Wednesday, March 26th, 2008

I live for Leadership Mastery, and I invite you to experience it. But what is it?

Let’s start with mastery itself, and what it is not. Mastery isn’t the pinnacle of excellence. You don’t reach it by being most excellent, in Ted-speak. That will only keep you out of mastery. Mastery is different from excellence not in degree, but in kind. Every master knows this; but nobody else seems to be in on the secret. As Charlie Parker said, “Learn all this stuff (to be excellent) and then forget it (to be a master).”

So what is it? Mastery is when performance increases exponentially, while costs fall dramatically. That bears repeating. In mastery, performance increases exponentially, while costs fall dramatically. It accounts for how the best athletes, performers, artists, sages, and even warriors can blow our minds with what they do, inspire us, and serve as iconic frames of reference, while making it look easy, with grace and style. It is what differentiates the best from the rest, decisively.
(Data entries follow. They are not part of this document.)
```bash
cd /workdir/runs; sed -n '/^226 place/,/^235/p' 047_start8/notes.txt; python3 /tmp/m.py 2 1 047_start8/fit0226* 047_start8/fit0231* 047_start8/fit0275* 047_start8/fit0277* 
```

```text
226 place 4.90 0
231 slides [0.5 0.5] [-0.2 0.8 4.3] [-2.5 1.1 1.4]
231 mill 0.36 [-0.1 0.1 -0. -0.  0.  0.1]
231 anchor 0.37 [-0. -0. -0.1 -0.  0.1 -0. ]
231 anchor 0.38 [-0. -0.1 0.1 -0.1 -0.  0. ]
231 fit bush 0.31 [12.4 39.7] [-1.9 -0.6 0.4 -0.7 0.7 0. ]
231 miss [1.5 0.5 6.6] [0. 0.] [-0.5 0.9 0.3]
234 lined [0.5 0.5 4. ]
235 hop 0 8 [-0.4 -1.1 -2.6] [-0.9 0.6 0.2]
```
 But what is Leadership Mastery? This used to be a tough question because, unlike athletes, performers, etc., leaders have not had a vision or path to mastery. So most have been trapped in excellence. The only exception would be if a leader had achieved mastery in another field and translated it somehow to his or her own leadership in an organization. This is extremely rare because most people, if they are masters in a field (for example golf, acting, painting, music, thinking, or inventing) stick to that field; it is their identity.

Like all mastery, Leadership Mastery is defined by exponentially increased performance and dramatically reduced costs. In organizational leadership we see more innovation, alignment, efficiency, sustainability, focus, capacity, integrity, return, growth, and vision, and less struggle for that extra increment of performance, as well as dramatically less of the financial and human costs that characterize the merely excellent organization. The masterful leader aligns more, inspires more, gets it right more often, sees more, creates more, and keeps himself or herself whole in mind, body and spirit in a way that is remarkable to all who observe, follow, or compete with them. They soar high, while appearing relaxed and ready for more. Leaders in Mastery put incremental growth and marginal change, achieved at a high cost, behind them once and for all. And so do their teams, organizations, and partners.

It’s not magic, not a put on. It’s not superhuman. It’s not the result of cutting a deal at the crossroads. But it is rare. And it is teachable and reachable because leaders now have a path to mastery. This blog, my keynote speaking, workshops, and work with clients all focus on doing exactly this. If you are tired of seeing excellent people and organizations pay a high price for incremantal growth and marginal change, you’ve already taken the first step. So welcome!